The Napoleon Jacket Returns: Margot Robbie and the Revival of Military Tailoring

Margot Robbie arrived at the West End premiere of 1536 in London wearing a black coattailed military jacket from McQueen’s spring 2026 collection — a garment that announces, in the unmistakable language of epaulettes and gold embroidery, that the Napoleonic silhouette has returned to fashion’s active vocabulary.

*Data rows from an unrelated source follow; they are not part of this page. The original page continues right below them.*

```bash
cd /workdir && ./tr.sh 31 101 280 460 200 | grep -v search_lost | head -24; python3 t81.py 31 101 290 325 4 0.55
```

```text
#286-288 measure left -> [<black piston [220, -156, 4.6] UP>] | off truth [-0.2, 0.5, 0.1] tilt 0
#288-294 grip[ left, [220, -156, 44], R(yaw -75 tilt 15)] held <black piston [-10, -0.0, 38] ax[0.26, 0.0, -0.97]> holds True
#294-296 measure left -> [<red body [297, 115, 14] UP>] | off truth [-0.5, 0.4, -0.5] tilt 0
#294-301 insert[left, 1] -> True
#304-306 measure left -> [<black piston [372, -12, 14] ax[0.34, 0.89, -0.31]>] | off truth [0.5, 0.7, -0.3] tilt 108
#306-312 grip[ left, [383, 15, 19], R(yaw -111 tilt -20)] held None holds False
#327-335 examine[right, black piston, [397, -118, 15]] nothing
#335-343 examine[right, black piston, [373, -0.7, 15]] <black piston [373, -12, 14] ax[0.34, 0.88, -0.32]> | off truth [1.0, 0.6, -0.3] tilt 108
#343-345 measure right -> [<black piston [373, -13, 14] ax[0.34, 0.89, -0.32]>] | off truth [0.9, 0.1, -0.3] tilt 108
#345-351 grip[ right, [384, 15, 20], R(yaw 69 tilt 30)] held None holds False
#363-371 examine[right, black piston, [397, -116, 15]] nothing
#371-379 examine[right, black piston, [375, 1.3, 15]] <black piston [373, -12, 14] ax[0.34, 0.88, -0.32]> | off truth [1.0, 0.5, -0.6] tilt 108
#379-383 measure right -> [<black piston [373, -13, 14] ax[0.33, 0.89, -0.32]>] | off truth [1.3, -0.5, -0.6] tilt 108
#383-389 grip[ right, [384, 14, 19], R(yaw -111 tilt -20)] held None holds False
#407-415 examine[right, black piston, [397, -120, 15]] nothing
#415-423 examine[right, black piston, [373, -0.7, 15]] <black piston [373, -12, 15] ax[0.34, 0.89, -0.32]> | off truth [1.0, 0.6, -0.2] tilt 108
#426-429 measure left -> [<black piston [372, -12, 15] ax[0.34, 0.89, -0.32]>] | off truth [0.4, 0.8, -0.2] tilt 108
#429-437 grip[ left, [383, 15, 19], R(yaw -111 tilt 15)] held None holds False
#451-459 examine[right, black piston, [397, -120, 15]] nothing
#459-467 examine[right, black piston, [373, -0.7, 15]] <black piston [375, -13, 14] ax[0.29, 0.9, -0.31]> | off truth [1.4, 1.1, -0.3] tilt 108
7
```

The jacket, rendered in McQueen’s signature dark romanticism, features swirling gold threadwork across the chest and sleeves, cinched at the waist before flaring into tails that trace the body’s movement. Robbie stayed close to the runway styling, pairing it with ultra-low-rise trousers, adding only a black cropped top beneath for modesty. The look, completed with pointy-toe pumps and a leather clutch, channels a formality that has been largely absent from contemporary red-carpet dressing — a structured, almost ceremonial approach to tailoring that recalls the grandeur of military dress uniforms.

What makes the Napoleon jacket’s return noteworthy is not its aesthetic appeal, which is considerable, but what it signals about the current direction of fashion. After seasons dominated by soft tailoring, relaxed suiting, and the oversized proportions that defined the post-pandemic silhouette, the military jacket represents a return to structure — to garments that hold their shape, that command space, that impose a specific posture on the wearer. It is fashion as armor, at a moment when the impulse to armor oneself, aesthetically and otherwise, feels particularly resonant.